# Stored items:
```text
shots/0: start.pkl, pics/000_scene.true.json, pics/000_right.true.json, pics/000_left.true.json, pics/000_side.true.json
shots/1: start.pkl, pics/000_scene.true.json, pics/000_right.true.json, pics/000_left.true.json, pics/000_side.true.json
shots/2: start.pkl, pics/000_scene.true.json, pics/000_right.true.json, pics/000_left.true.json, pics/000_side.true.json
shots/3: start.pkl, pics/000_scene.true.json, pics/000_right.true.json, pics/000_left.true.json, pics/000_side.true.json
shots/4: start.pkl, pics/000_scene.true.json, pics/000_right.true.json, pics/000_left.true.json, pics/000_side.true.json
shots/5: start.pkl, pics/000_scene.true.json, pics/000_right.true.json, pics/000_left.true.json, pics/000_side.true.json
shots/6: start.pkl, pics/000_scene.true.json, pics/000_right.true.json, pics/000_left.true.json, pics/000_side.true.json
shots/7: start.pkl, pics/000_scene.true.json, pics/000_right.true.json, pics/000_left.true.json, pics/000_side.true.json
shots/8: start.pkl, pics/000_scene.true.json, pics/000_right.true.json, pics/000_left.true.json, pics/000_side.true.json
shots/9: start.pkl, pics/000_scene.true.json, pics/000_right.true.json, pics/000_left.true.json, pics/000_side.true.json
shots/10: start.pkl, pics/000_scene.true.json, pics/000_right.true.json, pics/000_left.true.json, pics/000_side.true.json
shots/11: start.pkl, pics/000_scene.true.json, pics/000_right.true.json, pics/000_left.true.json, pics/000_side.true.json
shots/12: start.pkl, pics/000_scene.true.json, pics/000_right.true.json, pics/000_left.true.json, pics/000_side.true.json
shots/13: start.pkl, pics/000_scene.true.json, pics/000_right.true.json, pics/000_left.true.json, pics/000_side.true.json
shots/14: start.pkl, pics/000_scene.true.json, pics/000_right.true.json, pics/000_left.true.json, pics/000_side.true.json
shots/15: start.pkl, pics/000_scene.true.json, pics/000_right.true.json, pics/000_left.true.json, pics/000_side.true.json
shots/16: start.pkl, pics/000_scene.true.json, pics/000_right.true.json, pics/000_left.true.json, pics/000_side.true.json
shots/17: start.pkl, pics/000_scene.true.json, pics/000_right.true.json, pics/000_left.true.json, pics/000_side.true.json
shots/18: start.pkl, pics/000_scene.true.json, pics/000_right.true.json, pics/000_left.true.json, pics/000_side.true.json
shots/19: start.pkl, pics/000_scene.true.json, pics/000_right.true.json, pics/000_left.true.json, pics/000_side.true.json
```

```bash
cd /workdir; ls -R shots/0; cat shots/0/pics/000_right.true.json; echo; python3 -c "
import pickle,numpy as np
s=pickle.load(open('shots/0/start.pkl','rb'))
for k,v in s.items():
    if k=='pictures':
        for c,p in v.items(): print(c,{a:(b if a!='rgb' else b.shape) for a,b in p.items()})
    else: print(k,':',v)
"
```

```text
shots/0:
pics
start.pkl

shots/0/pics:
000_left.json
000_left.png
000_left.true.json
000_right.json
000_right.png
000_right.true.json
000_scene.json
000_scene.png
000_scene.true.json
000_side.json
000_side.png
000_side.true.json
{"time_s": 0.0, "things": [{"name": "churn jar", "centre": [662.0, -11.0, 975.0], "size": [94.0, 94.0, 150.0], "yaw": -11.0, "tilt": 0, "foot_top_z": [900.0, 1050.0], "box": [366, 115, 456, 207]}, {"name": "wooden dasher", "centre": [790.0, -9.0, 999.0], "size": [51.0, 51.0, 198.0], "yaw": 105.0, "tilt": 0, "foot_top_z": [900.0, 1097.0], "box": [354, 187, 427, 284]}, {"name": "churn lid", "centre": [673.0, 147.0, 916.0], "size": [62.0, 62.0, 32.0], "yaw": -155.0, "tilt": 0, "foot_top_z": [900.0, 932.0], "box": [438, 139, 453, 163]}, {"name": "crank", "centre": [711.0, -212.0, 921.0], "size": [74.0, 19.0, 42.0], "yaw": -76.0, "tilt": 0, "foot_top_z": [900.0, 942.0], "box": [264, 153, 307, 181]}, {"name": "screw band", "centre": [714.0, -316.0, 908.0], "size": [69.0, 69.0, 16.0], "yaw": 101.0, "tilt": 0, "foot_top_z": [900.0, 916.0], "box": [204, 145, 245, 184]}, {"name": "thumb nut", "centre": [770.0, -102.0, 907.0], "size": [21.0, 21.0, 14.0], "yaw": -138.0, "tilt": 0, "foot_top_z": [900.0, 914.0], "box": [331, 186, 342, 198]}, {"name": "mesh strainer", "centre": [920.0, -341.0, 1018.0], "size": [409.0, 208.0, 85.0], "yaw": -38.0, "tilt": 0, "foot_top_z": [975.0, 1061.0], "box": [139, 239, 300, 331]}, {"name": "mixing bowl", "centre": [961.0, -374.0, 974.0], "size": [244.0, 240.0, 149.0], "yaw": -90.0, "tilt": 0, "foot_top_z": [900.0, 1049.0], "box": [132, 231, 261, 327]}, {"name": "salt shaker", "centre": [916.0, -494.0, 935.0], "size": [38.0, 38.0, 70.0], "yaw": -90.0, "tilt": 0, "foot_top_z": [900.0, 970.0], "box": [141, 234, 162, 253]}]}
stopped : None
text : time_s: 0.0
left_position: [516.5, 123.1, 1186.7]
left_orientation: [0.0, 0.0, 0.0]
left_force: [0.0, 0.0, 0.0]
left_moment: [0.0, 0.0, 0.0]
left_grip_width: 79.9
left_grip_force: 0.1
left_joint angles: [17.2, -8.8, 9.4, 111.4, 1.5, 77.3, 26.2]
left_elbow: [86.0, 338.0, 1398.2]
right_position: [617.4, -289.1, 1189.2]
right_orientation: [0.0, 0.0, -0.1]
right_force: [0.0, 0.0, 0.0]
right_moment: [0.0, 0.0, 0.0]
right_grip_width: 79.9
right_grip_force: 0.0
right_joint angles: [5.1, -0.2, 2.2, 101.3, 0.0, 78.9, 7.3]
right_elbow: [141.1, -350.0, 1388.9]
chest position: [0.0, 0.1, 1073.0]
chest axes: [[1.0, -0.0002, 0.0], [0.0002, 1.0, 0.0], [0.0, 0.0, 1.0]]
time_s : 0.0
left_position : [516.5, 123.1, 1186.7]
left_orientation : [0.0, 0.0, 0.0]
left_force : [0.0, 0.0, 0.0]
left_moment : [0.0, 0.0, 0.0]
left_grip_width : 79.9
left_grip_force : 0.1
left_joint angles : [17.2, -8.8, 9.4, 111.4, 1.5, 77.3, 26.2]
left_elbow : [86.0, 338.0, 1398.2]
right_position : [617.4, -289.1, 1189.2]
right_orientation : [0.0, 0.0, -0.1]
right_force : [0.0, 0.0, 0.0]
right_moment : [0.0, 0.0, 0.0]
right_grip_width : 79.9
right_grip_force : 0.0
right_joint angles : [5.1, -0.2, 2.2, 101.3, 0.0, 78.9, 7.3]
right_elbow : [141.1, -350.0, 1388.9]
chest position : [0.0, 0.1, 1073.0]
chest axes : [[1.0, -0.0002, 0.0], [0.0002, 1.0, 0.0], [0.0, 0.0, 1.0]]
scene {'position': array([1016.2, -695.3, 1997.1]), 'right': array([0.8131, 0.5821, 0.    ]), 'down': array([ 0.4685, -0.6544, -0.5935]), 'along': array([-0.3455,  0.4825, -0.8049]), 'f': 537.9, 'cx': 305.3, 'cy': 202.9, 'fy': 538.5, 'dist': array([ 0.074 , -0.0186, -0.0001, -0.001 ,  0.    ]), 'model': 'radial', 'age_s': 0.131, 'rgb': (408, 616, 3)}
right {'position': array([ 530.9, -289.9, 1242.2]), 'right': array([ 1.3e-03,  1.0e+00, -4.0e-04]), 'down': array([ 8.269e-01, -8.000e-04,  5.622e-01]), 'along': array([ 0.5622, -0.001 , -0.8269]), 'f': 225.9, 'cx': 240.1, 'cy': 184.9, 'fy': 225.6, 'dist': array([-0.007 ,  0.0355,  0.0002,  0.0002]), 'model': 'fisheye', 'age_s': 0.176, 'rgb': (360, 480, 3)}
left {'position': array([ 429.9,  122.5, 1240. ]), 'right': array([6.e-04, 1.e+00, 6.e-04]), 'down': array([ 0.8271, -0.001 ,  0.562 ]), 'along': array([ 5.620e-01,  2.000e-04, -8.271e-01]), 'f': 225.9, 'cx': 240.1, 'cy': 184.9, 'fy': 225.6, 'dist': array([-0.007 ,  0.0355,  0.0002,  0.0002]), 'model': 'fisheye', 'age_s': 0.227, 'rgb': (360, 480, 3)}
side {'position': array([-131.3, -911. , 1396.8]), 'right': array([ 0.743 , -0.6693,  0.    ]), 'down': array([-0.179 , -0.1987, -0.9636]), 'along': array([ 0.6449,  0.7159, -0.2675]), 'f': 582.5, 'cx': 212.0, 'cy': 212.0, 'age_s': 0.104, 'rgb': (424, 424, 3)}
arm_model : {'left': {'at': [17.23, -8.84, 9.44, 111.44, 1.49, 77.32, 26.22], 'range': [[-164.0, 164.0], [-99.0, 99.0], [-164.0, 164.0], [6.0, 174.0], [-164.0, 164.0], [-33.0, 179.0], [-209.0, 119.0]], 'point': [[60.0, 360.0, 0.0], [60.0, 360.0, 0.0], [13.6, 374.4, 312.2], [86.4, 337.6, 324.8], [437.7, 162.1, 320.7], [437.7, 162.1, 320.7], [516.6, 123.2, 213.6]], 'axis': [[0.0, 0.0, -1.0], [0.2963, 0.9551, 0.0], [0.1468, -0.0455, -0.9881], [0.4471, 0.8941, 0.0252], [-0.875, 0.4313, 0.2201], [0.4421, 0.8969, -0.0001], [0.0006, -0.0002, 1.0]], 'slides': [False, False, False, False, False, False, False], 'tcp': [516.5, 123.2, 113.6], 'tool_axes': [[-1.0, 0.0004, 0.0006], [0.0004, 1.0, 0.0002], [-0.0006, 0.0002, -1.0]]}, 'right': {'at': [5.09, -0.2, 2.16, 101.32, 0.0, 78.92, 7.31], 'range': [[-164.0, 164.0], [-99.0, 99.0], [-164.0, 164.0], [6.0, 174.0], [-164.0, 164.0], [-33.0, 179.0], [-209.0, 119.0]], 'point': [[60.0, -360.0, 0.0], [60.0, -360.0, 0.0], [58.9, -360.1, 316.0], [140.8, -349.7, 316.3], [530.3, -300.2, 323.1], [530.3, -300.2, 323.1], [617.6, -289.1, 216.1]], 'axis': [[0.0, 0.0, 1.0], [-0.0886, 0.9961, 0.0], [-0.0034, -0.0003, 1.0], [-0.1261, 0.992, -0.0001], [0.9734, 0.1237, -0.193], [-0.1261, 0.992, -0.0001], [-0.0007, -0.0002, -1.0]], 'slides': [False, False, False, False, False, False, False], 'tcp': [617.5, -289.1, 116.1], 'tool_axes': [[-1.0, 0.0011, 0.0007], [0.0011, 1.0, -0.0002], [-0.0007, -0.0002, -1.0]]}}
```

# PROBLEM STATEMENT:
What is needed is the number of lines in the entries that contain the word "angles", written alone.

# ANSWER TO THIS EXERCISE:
4